When did you start coaching for Tom? I started coaching for Tom in 2012. I had been going back and forth between New Jersey and California but moved out there permanently. During one session, Tom asked me to work on pickoff moves with a young athlete, and Tom rarely worked on pickoff moves. The kid was ignoring me. I’m yelling, ‘Hey, hey.’ He doesn’t even turn around because, come to find out, he’s deaf. Tom looks at me, and he’s laughing and pointing. This work was before he offered me a job, and I’m thinking, ‘What the heck do I do to coach someone who is deaf?’

I finished the session, and Tom said, “You’re a real coach. You spent twenty-five minutes with him and didn’t bullshit the kid.” I became a coach in Tom’s eyes that day.

In addition to baseball players, Tom had quarterbacks cycling through USC constantly. (Super Bowl XLVII MVP) Joe Flacco just finished working with Tom.
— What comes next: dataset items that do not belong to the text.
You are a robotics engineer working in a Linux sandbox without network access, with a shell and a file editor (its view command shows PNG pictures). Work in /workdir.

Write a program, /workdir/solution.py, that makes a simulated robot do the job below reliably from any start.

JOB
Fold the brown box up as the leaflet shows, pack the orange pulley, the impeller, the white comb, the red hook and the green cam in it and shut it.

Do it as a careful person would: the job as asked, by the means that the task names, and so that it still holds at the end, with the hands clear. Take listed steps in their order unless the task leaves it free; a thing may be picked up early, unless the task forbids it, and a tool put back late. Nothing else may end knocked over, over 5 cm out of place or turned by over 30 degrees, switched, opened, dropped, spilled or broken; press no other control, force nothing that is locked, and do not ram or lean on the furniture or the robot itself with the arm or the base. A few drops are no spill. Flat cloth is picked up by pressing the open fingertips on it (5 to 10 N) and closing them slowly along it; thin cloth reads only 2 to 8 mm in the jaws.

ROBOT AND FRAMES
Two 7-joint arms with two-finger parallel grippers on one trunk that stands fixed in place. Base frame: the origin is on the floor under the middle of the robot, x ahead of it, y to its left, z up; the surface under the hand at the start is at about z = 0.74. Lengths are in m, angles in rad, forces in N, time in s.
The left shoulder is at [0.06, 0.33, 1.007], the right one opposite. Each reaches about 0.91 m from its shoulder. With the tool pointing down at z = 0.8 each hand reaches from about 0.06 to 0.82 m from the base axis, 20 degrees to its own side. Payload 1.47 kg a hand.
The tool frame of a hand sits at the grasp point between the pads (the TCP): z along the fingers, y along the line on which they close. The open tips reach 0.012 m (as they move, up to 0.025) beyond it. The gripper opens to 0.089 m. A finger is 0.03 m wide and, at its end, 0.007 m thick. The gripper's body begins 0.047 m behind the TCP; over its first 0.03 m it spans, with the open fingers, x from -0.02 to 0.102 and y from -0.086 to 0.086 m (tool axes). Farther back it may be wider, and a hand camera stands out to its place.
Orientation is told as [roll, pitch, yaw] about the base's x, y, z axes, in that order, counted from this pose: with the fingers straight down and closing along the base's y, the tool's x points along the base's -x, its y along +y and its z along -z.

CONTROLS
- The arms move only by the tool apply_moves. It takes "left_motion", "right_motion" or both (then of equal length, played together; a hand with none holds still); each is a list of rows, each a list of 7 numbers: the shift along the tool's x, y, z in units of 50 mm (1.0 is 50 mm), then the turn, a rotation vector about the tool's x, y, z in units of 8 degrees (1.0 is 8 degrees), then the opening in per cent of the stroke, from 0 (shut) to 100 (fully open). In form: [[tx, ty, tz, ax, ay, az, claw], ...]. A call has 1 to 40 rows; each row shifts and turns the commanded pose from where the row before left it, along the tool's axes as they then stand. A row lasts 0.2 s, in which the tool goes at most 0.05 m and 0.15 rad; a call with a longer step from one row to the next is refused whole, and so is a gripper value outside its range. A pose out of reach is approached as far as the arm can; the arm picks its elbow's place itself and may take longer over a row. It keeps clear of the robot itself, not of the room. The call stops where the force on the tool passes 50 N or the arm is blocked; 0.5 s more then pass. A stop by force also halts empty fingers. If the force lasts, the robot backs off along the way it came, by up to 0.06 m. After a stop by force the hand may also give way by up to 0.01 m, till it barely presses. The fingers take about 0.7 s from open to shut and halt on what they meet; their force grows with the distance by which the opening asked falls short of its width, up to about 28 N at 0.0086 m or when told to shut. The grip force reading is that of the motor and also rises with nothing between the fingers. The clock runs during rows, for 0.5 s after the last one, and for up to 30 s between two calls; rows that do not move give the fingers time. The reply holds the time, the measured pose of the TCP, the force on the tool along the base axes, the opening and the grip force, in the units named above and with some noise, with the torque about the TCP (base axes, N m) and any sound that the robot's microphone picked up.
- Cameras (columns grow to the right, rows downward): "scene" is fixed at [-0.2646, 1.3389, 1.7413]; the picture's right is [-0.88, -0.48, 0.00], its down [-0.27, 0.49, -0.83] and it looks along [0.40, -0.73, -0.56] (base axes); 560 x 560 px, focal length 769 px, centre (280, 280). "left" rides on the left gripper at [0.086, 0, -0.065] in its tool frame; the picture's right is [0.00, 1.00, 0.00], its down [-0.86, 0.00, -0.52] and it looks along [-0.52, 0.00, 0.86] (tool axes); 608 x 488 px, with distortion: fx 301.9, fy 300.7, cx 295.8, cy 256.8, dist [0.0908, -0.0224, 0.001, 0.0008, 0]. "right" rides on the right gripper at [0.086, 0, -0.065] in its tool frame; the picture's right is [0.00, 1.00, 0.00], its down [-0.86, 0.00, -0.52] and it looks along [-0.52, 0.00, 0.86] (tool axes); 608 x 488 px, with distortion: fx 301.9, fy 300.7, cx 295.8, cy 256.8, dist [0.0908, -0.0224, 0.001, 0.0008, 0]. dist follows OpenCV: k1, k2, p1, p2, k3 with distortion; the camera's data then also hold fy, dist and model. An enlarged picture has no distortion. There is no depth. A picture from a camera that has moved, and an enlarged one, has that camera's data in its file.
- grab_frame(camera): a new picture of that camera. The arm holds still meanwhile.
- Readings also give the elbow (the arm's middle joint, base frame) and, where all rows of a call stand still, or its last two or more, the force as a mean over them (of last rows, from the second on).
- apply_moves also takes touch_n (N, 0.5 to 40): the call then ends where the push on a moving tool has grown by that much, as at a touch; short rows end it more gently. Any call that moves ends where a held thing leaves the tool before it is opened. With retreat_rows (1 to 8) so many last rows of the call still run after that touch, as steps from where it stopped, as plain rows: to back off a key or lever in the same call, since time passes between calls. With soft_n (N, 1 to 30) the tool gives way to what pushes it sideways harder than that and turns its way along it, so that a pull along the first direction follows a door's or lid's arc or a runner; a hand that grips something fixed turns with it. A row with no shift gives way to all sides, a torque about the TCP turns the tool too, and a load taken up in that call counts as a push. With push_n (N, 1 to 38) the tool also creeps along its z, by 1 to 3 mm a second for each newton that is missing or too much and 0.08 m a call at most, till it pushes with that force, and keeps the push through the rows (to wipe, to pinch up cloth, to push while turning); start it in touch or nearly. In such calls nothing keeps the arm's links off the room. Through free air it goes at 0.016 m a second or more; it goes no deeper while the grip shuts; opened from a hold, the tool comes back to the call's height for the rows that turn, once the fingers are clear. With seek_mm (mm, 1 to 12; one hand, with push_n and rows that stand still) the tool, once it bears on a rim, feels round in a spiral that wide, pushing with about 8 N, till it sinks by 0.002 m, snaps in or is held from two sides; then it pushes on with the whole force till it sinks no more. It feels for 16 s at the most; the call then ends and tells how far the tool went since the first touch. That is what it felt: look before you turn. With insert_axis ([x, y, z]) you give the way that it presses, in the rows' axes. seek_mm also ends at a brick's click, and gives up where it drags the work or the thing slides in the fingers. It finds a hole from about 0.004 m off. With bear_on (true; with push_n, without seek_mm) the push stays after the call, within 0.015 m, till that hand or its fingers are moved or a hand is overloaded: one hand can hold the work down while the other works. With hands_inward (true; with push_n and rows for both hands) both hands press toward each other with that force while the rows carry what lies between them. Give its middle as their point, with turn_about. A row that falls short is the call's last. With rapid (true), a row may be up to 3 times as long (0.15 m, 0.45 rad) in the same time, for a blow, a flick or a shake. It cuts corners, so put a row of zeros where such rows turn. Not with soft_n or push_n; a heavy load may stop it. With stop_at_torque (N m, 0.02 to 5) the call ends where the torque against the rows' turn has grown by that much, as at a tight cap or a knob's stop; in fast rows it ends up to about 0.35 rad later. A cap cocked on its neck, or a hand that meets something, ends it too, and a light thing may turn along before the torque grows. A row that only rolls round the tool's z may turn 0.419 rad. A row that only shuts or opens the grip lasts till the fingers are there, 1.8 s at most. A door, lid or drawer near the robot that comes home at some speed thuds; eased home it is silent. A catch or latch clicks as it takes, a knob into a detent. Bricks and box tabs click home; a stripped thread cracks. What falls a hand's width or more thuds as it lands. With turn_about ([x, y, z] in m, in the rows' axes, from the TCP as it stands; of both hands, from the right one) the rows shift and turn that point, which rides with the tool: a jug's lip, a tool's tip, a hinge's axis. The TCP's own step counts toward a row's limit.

Tim Tebow was always there, as were Drew Brees, Geno Smith, Andy Dalton, and J.T. Barrett from Ohio State.

I was one thousand percent treated differently as a player than I was a coach. I quickly faced the reality of showing up with my “A game” daily while coaching. As a player, Tom’s there to support and love you, and you make the experience. As a coach, it was game on. Some days, he got rough when he didn’t like what you taught. Now, I understand that he was sharpening my tools as a coach. I had never had a Bob Knight or Herb Brooks-type coach. Tom would make me persevere and be an excellent coach, or he would make me quit. There was no in-between. He wouldn’t let me be a coach who lied to people and didn’t do the job as well as they should. That was intense and an adjustment period. I was in awe hanging out with him as a player but coaching under him, you fully realize the competitiveness that made him a legend. For Tom, coaching is life or death. That’s how much it means to him.”